Perché si contrasti questa situazione, estremamente svantaggiosa per i popoli padani, occorre a mio avviso prendere spunto da ciò che avviene da decine di anni in due territori facenti parti della Macroregione Alpina: Südtirol e Baviera.
Partiamo dalla seconda:
In Baviera il partito politico egemone è la CSU (in italiano Unione Cristiano Sociale), costola regionale della CDU di Angela Merkel, con la quale forma la cosiddetta Unione. In Europa fanno parte del PPE, primo gruppo al Parlamento Europeo, di stampo europeista e fondamentalmente di centro-destra. In Germania invece i due partiti si “dividono il compito” da bravi fratelli: La CSU si presenta alle elezioni solo in Baviera, intercettando l’intero elettorato di centro-destra e difendendo le istanze esclusive di quel territorio (di ben 13 milioni di persone), mentre la CDU si presenta alle elezioni in tutto il resto della Germania escludente, appunto, la Baviera.
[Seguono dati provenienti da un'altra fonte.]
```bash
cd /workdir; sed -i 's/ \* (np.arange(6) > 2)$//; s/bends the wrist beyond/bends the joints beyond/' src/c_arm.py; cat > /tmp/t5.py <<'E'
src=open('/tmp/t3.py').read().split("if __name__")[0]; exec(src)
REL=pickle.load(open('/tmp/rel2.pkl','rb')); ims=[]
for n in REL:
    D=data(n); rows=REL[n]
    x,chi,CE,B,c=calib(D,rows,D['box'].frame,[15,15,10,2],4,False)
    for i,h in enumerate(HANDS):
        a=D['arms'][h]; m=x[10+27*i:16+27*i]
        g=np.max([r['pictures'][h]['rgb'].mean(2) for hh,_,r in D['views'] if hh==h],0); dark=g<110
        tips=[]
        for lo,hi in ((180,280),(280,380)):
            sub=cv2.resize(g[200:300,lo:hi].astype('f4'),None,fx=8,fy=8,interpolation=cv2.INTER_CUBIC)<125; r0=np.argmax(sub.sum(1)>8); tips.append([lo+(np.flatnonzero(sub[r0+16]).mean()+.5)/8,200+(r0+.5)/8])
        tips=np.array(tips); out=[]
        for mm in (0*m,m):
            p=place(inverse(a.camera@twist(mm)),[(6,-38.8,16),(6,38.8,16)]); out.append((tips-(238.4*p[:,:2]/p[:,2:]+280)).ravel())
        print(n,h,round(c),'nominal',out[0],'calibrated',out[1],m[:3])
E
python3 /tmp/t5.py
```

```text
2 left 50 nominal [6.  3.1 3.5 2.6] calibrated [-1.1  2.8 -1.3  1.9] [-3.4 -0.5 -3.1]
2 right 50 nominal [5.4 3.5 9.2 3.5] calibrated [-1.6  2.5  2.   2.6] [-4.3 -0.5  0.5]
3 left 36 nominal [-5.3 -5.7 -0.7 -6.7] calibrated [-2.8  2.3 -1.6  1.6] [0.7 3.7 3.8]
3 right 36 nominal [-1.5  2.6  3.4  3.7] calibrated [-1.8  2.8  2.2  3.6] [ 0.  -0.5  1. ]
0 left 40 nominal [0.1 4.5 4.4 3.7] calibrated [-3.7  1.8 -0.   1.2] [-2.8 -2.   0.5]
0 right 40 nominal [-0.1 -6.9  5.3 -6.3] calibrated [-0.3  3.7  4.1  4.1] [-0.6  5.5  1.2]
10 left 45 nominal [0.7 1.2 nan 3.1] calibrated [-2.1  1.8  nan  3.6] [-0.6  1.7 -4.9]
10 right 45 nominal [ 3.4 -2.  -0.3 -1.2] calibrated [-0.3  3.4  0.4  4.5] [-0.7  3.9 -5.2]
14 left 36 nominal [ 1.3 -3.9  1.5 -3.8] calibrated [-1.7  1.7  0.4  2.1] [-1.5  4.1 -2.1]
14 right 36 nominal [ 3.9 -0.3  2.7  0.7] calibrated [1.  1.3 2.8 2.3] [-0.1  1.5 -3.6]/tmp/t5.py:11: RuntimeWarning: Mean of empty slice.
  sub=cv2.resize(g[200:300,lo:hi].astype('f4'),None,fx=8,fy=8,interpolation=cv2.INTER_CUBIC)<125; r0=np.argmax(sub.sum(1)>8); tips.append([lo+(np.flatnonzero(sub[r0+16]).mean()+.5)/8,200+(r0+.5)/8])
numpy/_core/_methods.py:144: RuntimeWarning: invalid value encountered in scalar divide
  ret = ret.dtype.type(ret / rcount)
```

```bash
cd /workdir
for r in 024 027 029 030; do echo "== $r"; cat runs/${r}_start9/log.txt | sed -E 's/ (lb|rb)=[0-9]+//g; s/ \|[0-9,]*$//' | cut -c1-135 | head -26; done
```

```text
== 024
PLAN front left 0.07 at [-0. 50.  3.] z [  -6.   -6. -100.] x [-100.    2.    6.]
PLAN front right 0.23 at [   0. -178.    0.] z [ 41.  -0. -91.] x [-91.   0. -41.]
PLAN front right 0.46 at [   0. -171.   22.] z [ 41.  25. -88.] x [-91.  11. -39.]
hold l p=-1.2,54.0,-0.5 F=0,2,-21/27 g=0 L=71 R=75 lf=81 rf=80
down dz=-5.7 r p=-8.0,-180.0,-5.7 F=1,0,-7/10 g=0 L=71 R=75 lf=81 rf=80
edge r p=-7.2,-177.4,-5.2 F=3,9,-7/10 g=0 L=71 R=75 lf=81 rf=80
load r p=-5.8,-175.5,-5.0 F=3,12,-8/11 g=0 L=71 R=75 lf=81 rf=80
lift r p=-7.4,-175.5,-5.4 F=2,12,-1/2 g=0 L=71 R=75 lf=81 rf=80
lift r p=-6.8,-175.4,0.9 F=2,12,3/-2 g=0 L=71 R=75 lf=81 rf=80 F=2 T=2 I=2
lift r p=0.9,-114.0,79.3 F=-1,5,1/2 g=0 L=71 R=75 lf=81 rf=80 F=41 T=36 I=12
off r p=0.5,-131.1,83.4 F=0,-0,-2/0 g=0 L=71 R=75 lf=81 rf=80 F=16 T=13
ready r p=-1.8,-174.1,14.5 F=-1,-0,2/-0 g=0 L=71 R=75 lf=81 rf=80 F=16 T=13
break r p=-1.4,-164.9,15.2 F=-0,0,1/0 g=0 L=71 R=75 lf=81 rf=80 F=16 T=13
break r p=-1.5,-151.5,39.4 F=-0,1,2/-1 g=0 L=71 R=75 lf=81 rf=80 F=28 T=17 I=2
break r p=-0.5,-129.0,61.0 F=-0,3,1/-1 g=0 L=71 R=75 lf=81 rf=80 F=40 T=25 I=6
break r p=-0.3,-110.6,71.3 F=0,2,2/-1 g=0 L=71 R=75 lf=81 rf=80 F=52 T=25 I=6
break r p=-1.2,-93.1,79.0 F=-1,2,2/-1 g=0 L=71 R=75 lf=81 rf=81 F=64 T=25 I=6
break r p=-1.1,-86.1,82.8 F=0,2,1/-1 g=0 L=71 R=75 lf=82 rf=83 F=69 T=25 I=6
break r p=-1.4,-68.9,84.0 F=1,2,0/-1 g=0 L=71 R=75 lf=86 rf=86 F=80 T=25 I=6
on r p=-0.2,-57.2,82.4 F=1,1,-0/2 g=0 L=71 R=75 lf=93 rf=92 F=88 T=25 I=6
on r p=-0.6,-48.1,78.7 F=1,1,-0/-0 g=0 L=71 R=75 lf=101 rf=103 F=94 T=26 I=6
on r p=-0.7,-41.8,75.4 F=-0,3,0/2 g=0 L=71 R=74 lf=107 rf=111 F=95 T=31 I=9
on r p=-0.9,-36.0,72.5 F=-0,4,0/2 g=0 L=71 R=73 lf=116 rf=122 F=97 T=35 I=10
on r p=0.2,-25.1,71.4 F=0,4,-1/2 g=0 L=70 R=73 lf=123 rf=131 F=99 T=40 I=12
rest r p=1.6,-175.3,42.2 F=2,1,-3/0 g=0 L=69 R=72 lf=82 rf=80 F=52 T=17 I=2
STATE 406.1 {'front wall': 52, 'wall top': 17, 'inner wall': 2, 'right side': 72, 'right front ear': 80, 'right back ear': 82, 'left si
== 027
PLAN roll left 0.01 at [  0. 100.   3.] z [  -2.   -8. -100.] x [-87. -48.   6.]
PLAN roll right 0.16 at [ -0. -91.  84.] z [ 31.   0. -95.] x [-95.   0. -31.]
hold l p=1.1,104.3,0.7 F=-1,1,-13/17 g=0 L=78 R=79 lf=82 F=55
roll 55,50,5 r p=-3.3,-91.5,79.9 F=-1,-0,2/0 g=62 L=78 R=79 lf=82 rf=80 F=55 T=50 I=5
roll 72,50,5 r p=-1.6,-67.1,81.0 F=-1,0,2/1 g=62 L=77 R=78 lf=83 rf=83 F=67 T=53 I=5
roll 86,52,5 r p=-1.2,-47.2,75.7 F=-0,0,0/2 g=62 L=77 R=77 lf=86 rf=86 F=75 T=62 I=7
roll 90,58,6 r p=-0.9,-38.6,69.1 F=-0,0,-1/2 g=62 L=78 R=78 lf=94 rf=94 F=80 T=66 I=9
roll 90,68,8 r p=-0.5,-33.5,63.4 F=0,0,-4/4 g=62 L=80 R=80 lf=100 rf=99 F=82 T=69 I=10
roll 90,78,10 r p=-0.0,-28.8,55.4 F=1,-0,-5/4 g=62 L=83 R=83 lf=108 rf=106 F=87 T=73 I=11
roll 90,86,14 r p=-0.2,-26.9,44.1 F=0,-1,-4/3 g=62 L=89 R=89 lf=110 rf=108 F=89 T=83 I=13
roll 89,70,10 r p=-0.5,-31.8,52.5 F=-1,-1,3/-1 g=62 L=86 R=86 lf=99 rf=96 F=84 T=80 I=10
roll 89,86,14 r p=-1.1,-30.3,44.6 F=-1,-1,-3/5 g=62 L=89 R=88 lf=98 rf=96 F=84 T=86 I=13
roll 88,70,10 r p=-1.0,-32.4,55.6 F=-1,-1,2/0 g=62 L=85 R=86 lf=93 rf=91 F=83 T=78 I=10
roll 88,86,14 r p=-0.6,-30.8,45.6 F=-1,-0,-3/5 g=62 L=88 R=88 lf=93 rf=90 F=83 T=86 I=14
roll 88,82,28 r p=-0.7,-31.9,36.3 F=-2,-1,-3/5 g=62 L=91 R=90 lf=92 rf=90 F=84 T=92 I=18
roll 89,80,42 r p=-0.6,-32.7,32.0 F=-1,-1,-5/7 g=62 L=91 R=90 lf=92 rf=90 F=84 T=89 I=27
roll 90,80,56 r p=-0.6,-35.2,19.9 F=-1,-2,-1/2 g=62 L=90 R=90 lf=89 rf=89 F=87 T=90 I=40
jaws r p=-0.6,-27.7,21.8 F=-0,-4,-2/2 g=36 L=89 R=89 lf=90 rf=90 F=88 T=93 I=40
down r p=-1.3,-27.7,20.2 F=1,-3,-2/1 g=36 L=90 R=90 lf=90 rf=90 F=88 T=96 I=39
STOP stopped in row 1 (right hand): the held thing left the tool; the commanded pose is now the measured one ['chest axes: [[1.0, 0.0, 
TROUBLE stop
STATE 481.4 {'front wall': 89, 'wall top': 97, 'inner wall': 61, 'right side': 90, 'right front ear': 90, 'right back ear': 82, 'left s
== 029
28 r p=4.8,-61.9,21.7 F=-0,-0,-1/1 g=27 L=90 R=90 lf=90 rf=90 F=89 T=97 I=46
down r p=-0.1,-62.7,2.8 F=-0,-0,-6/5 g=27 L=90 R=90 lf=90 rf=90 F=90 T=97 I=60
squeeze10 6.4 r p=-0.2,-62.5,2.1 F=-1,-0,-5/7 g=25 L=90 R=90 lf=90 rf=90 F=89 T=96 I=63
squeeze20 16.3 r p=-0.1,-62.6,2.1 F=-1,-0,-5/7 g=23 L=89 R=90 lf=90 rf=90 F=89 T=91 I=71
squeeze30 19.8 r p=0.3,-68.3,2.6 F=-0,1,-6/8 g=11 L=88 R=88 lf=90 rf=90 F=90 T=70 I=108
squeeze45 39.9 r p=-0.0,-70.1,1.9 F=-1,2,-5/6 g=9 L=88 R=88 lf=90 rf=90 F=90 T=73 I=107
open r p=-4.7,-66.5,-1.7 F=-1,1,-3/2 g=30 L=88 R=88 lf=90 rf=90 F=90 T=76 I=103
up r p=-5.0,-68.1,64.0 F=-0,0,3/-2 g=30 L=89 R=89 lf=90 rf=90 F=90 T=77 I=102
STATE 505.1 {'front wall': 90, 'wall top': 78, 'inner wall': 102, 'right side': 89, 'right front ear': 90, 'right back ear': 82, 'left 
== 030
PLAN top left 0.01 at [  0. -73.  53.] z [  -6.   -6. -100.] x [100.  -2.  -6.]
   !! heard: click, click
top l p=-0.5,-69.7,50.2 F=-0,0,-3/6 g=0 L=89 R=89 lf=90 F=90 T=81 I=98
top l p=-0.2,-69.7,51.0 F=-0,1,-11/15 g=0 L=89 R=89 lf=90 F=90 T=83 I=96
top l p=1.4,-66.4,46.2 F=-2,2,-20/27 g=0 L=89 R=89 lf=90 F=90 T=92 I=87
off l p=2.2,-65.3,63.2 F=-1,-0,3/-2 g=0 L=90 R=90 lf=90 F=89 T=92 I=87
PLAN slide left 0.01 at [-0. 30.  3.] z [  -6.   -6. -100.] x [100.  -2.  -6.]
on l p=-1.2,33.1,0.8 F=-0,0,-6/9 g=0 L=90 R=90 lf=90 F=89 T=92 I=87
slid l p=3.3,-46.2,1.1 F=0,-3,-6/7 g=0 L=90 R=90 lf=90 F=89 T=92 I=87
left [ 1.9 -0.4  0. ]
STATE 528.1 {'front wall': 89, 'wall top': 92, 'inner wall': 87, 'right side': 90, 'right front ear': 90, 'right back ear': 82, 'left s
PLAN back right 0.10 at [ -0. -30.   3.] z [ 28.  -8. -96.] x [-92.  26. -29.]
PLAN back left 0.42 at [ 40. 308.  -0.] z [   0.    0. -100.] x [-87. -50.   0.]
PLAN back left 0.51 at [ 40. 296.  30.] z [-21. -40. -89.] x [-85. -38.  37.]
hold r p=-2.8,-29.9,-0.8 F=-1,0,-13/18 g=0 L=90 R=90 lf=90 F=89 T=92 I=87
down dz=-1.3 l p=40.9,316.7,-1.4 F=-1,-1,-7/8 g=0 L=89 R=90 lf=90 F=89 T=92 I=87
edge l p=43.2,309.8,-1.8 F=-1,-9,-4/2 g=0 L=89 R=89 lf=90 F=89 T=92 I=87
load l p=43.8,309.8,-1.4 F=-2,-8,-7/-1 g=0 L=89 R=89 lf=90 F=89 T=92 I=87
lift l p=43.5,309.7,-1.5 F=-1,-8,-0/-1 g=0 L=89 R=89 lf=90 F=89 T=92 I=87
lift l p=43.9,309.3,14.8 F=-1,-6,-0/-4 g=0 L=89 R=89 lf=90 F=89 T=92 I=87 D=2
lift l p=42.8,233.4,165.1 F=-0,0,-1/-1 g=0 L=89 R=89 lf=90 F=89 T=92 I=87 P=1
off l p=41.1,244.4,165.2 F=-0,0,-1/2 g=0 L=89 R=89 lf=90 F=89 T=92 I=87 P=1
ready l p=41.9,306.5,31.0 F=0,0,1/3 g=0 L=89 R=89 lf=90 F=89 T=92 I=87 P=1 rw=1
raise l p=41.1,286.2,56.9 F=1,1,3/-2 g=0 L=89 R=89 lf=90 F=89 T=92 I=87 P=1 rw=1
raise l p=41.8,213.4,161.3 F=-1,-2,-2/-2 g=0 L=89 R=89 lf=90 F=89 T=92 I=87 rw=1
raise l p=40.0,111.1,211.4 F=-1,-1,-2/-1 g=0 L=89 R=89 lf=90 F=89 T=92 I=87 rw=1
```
Tornando in Padania, più precisamente in Südtirol, l’altro caso di studio non può essere che la SVP (Südtiroler Volkspartei), partito di estrazione cristiano-democratica e autonomista, in difesa della minoranza linguistica tedesca in Italia. Come la CSU bavarese, anche la SVP fa parte del gruppo del PPE al parlamento europeo, mentre a livello nazionale, nonostante sia stata storicamente legata alla Democrazia Cristiana, negli ultimi 20 anni si è avvicinata ai partiti di centro-sinistra fino ad arrivare a un apparentamento, sia a livello locale, sia a livello nazionale.
Questi cambi di schieramento dipendono sostanzialmente da una linea politica volta ad appoggiare chi garantisce gli interessi del Südtirol e delle minoranze germanofone in Italia, a prescindere dalla destra o dalla sinistra. Prova ne è che, per le prossime Elezioni Europee, la SVP ha raggiunto un accordo con Forza Italia, anch’essa parte del Partito Popolare Europeo.
Questi due esempi vincenti mi portano sperare nella nascita di un nuovo partito di estrazione popolare ed europeista che, presente solo nelle regioni padane, ne faccia gli esclusivi interessi, con pragmatismo e senza estremismi, accantonando gli ormai insopportabili distinguo destra-sinistra, i quali hanno la unica funzione di spostare l’attenzione dai problemi reali dei nostri territori e del nostro apparato produttivo.
Qualcuno parla già da qualche anno di “Sindacato del Nord”, ed è ciò che un partito di estrazione territoriale deve essere effettivamente chiamato a fare collaborando, perché no, con tutte quelle forze indipendentiste e autonomiste che affollano lo scenario politico padano.
Un nuovo partito che veda al centro della propria azione politica gli amministratori locali, persone con esperienza e capacità e in grado di fare lobby nei confronti di un sistema troppo abituato ad una classe politica del Nord troppo morbida e legata alle logiche di partito, e sempre impaurita nel cercare di tutelare i propri cittadini, a discapito delle politiche clientelari e assistenzialiste tipiche della cultura italianista presente nelle istituzioni dello stivale.
Lo spazio per agire c’è. Occorre solo iniziare, e al più presto.